RPC: Introduce -rpcamountdecimals for the RPC to use other units than BTC #9882

pull jtimon wants to merge 2 commits into bitcoin:master from jtimon:0.14.99-rpc-amounts changing 4 files +35 −18
  1. jtimon commented at 12:12 AM on February 28, 2017: contributor

    Replaces #9855. Inspired by #3759 .

  2. RPC: Introduce -rpcamountdecimals for the RPC to use other units than BTC 14f5c79676
  3. QA: Use -rpcamountdecimals in rawtransactions.py ee5f0701b2
  4. fanquake added the label RPC/REST/ZMQ on Feb 28, 2017
  5. gmaxwell commented at 1:00 AM on February 28, 2017: contributor

    I don't understand how this is intended to be remotely safe? RPC invisibly changing its units out from under callers sounds like a receipt for disaster.

  6. jtimon commented at 1:08 AM on February 28, 2017: contributor

    It was @laanwj 's suggestion in #9855 (comment) Well, #3759 is different, but the same as this in that sense.

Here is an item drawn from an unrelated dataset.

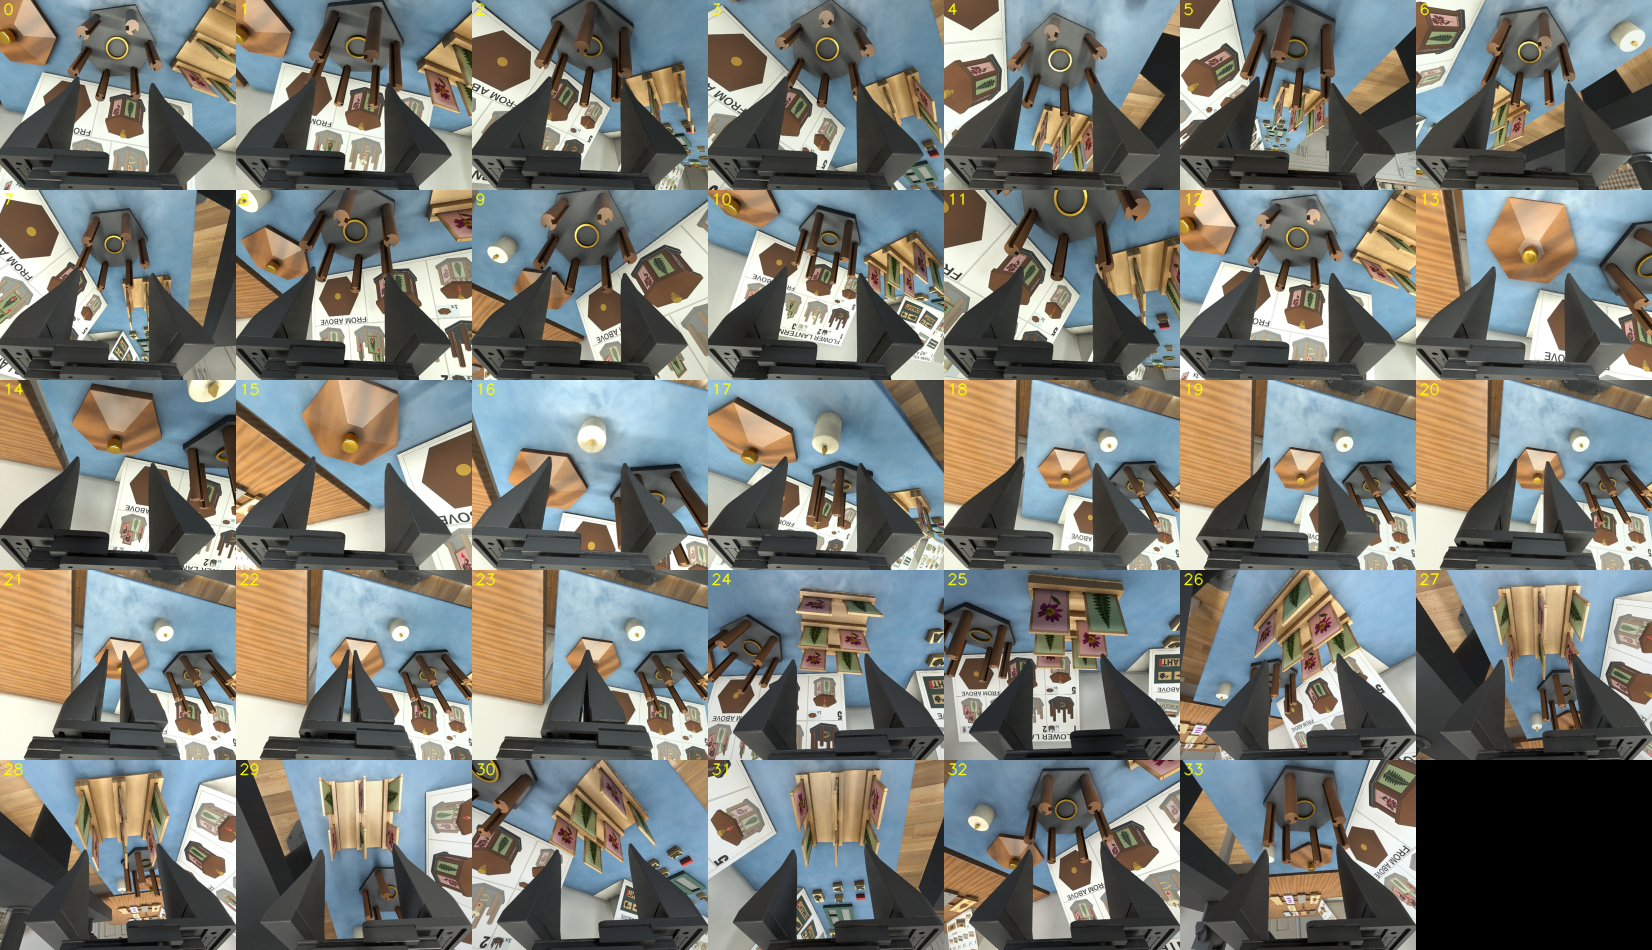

Do you have other suggestions or do you think we should stick to BTC as unit for the RPC forever?

    Honestly my preference would be to break the API and only allow satoshis, but as said in #9855 that would also require many changes on the python tests.

  7. luke-jr commented at 1:32 AM on February 28, 2017: member

    I also prefer to just break API and use satoshis everywhere. We've wanted to use satoshis for several years now and keep getting hung up on compatibility. If we'd just changed it to begin with, we'd be long over it by now...

  8. dcousens commented at 2:04 AM on February 28, 2017: contributor

    Deprecation of non-satoshi methods would be the only safe option IMHO, with new methods under different names.

    #3759 (comment)

  9. sipa commented at 2:16 AM on February 28, 2017: member

    I don't think that amounts-in-satoshis-only is necessarily the solution we'd want, even if we could start from scratch.

    JSON does not have a concept of integers or doubles, only of numbers. At least for some JSON libraries, using integral number wouldn't be any better than the BTC numbers now.

    If anything, my preference would be using strings (in BTC) for amounts, which is already possible (though only for input).

  10. jtimon commented at 2:20 AM on February 28, 2017: contributor

    Assuming that we were starting from scratch, why do you prefer using strings in BTC over strings in satoshis?

  11. sipa commented at 2:24 AM on February 28, 2017: member

    The currency is BTC, not satoshi. The fact that internally numbers are represented as multiples of 0.00000001 BTC is not necessarily something we should expose (unless there is another good reason - like avoiding rounding - but that isn't an issue when you're using strings already).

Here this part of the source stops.